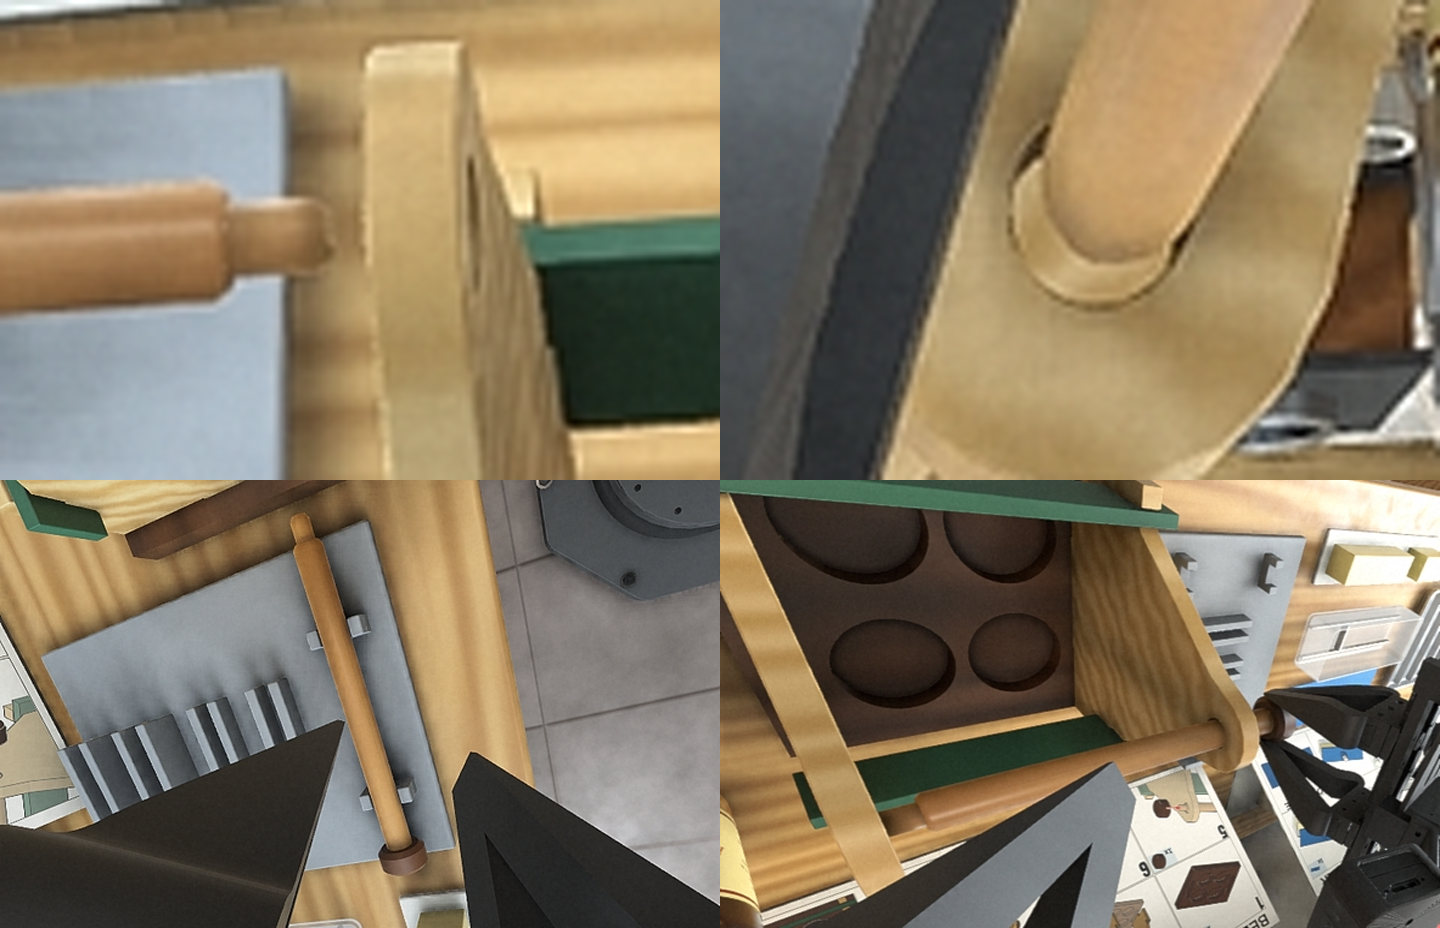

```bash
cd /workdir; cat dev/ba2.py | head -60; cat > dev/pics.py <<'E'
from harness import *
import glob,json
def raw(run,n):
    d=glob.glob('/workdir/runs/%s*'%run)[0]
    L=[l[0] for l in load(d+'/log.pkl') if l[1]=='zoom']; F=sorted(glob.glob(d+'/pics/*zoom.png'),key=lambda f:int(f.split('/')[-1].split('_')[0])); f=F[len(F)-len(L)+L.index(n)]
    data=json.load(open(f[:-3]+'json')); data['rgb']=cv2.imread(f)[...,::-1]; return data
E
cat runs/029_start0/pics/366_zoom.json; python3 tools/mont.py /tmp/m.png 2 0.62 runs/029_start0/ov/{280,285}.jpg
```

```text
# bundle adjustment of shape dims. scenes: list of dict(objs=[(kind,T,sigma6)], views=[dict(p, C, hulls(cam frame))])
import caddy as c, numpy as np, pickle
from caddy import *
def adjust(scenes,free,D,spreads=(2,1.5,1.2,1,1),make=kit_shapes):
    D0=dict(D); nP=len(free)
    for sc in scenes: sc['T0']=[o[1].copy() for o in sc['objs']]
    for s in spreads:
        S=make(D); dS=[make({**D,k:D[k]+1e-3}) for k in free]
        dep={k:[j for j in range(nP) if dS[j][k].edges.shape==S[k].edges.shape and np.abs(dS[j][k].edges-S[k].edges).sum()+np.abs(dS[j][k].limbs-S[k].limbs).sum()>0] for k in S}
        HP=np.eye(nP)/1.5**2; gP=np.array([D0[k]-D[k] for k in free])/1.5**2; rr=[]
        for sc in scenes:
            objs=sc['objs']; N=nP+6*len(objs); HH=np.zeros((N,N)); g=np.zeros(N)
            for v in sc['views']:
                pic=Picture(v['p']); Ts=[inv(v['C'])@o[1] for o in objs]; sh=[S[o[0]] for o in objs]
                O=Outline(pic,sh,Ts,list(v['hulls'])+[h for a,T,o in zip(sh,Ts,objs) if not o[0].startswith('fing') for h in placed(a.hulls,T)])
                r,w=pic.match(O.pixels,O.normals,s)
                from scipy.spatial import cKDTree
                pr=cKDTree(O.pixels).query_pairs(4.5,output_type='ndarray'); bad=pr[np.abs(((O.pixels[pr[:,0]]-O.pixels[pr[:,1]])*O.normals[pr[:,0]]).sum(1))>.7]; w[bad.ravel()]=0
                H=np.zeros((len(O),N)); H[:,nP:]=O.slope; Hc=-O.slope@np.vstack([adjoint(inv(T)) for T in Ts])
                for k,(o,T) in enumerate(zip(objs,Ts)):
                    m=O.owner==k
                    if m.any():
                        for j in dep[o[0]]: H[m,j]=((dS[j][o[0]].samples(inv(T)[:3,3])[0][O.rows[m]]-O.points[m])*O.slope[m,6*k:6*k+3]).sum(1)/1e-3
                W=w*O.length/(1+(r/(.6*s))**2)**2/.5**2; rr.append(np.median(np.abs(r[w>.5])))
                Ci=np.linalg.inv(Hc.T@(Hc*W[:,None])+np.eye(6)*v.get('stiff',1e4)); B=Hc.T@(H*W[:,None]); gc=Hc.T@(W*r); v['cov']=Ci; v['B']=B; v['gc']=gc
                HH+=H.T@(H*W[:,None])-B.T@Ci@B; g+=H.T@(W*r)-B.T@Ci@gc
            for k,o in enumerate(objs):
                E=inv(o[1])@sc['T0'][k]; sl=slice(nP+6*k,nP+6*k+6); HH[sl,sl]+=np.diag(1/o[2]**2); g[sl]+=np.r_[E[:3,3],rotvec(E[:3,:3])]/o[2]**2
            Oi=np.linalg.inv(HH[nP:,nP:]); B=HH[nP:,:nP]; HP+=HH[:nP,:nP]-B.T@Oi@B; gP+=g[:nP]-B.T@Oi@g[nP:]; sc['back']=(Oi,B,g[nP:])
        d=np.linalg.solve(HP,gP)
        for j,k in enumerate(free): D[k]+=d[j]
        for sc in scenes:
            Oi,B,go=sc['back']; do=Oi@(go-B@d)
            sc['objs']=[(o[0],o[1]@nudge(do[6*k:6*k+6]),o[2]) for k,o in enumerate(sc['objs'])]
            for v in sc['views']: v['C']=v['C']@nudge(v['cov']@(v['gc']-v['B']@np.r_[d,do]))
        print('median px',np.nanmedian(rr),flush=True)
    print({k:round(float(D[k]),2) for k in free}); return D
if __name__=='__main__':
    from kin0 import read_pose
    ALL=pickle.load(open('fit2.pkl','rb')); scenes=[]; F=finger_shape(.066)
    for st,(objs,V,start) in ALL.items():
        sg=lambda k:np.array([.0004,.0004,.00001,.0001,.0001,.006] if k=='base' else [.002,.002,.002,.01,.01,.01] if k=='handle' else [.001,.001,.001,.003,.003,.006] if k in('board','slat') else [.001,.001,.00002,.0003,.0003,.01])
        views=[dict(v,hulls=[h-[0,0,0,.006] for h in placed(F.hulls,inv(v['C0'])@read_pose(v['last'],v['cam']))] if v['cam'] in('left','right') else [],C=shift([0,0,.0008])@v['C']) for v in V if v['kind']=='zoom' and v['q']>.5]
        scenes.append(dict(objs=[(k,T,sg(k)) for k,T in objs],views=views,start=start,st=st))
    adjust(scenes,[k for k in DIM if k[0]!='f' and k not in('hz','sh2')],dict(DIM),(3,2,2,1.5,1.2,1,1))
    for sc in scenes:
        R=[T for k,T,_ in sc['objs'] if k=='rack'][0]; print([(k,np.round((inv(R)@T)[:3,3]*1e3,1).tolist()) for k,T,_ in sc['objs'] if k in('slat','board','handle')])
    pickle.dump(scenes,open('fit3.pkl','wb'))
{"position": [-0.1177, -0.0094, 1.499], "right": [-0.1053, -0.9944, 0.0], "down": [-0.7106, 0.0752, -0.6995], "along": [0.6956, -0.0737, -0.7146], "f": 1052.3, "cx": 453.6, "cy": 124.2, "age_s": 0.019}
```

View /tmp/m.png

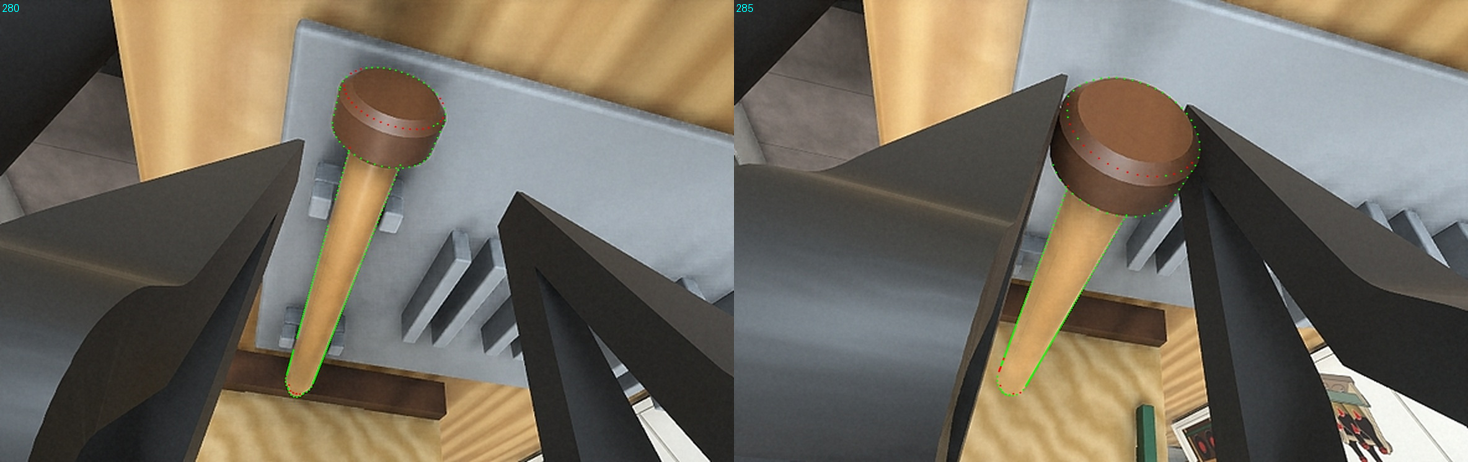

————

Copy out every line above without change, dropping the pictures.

```bash
cd /workdir; cat dev/ba2.py | head -60; cat > dev/pics.py <<'E'
from harness import *
import glob,json
def raw(run,n):
    d=glob.glob('/workdir/runs/%s*'%run)[0]
    L=[l[0] for l in load(d+'/log.pkl') if l[1]=='zoom']; F=sorted(glob.glob(d+'/pics/*zoom.png'),key=lambda f:int(f.split('/')[-1].split('_')[0])); f=F[len(F)-len(L)+L.index(n)]
    data=json.load(open(f[:-3]+'json')); data['rgb']=cv2.imread(f)[...,::-1]; return data
E
cat runs/029_start0/pics/366_zoom.json; python3 tools/mont.py /tmp/m.png 2 0.62 runs/029_start0/ov/{280,285}.jpg
```

```text
# bundle adjustment of shape dims. scenes: list of dict(objs=[(kind,T,sigma6)], views=[dict(p, C, hulls(cam frame))])
import caddy as c, numpy as np, pickle
from caddy import *
def adjust(scenes,free,D,spreads=(2,1.5,1.2,1,1),make=kit_shapes):
    D0=dict(D); nP=len(free)
    for sc in scenes: sc['T0']=[o[1].copy() for o in sc['objs']]
    for s in spreads:
        S=make(D); dS=[make({**D,k:D[k]+1e-3}) for k in free]
        dep={k:[j for j in range(nP) if dS[j][k].edges.shape==S[k].edges.shape and np.abs(dS[j][k].edges-S[k].edges).sum()+np.abs(dS[j][k].limbs-S[k].limbs).sum()>0] for k in S}
        HP=np.eye(nP)/1.5**2; gP=np.array([D0[k]-D[k] for k in free])/1.5**2; rr=[]
        for sc in scenes:
            objs=sc['objs']; N=nP+6*len(objs); HH=np.zeros((N,N)); g=np.zeros(N)
            for v in sc['views']:
                pic=Picture(v['p']); Ts=[inv(v['C'])@o[1] for o in objs]; sh=[S[o[0]] for o in objs]
                O=Outline(pic,sh,Ts,list(v['hulls'])+[h for a,T,o in zip(sh,Ts,objs) if not o[0].startswith('fing') for h in placed(a.hulls,T)])
                r,w=pic.match(O.pixels,O.normals,s)
                from scipy.spatial import cKDTree
                pr=cKDTree(O.pixels).query_pairs(4.5,output_type='ndarray'); bad=pr[np.abs(((O.pixels[pr[:,0]]-O.pixels[pr[:,1]])*O.normals[pr[:,0]]).sum(1))>.7]; w[bad.ravel()]=0
                H=np.zeros((len(O),N)); H[:,nP:]=O.slope; Hc=-O.slope@np.vstack([adjoint(inv(T)) for T in Ts])
                for k,(o,T) in enumerate(zip(objs,Ts)):
                    m=O.owner==k
                    if m.any():
                        for j in dep[o[0]]: H[m,j]=((dS[j][o[0]].samples(inv(T)[:3,3])[0][O.rows[m]]-O.points[m])*O.slope[m,6*k:6*k+3]).sum(1)/1e-3
                W=w*O.length/(1+(r/(.6*s))**2)**2/.5**2; rr.append(np.median(np.abs(r[w>.5])))
                Ci=np.linalg.inv(Hc.T@(Hc*W[:,None])+np.eye(6)*v.get('stiff',1e4)); B=Hc.T@(H*W[:,None]); gc=Hc.T@(W*r); v['cov']=Ci; v['B']=B; v['gc']=gc
                HH+=H.T@(H*W[:,None])-B.T@Ci@B; g+=H.T@(W*r)-B.T@Ci@gc
            for k,o in enumerate(objs):
                E=inv(o[1])@sc['T0'][k]; sl=slice(nP+6*k,nP+6*k+6); HH[sl,sl]+=np.diag(1/o[2]**2); g[sl]+=np.r_[E[:3,3],rotvec(E[:3,:3])]/o[2]**2
            Oi=np.linalg.inv(HH[nP:,nP:]); B=HH[nP:,:nP]; HP+=HH[:nP,:nP]-B.T@Oi@B; gP+=g[:nP]-B.T@Oi@g[nP:]; sc['back']=(Oi,B,g[nP:])
        d=np.linalg.solve(HP,gP)
        for j,k in enumerate(free): D[k]+=d[j]
        for sc in scenes:
            Oi,B,go=sc['back']; do=Oi@(go-B@d)
            sc['objs']=[(o[0],o[1]@nudge(do[6*k:6*k+6]),o[2]) for k,o in enumerate(sc['objs'])]
            for v in sc['views']: v['C']=v['C']@nudge(v['cov']@(v['gc']-v['B']@np.r_[d,do]))
        print('median px',np.nanmedian(rr),flush=True)
    print({k:round(float(D[k]),2) for k in free}); return D
if __name__=='__main__':
    from kin0 import read_pose
    ALL=pickle.load(open('fit2.pkl','rb')); scenes=[]; F=finger_shape(.066)
    for st,(objs,V,start) in ALL.items():
        sg=lambda k:np.array([.0004,.0004,.00001,.0001,.0001,.006] if k=='base' else [.002,.002,.002,.01,.01,.01] if k=='handle' else [.001,.001,.001,.003,.003,.006] if k in('board','slat') else [.001,.001,.00002,.0003,.0003,.01])
        views=[dict(v,hulls=[h-[0,0,0,.006] for h in placed(F.hulls,inv(v['C0'])@read_pose(v['last'],v['cam']))] if v['cam'] in('left','right') else [],C=shift([0,0,.0008])@v['C']) for v in V if v['kind']=='zoom' and v['q']>.5]
        scenes.append(dict(objs=[(k,T,sg(k)) for k,T in objs],views=views,start=start,st=st))
    adjust(scenes,[k for k in DIM if k[0]!='f' and k not in('hz','sh2')],dict(DIM),(3,2,2,1.5,1.2,1,1))
    for sc in scenes:
        R=[T for k,T,_ in sc['objs'] if k=='rack'][0]; print([(k,np.round((inv(R)@T)[:3,3]*1e3,1).tolist()) for k,T,_ in sc['objs'] if k in('slat','board','handle')])
    pickle.dump(scenes,open('fit3.pkl','wb'))
{"position": [-0.1177, -0.0094, 1.499], "right": [-0.1053, -0.9944, 0.0], "down": [-0.7106, 0.0752, -0.6995], "along": [0.6956, -0.0737, -0.7146], "f": 1052.3, "cx": 453.6, "cy": 124.2, "age_s": 0.019}
```

View /tmp/m.png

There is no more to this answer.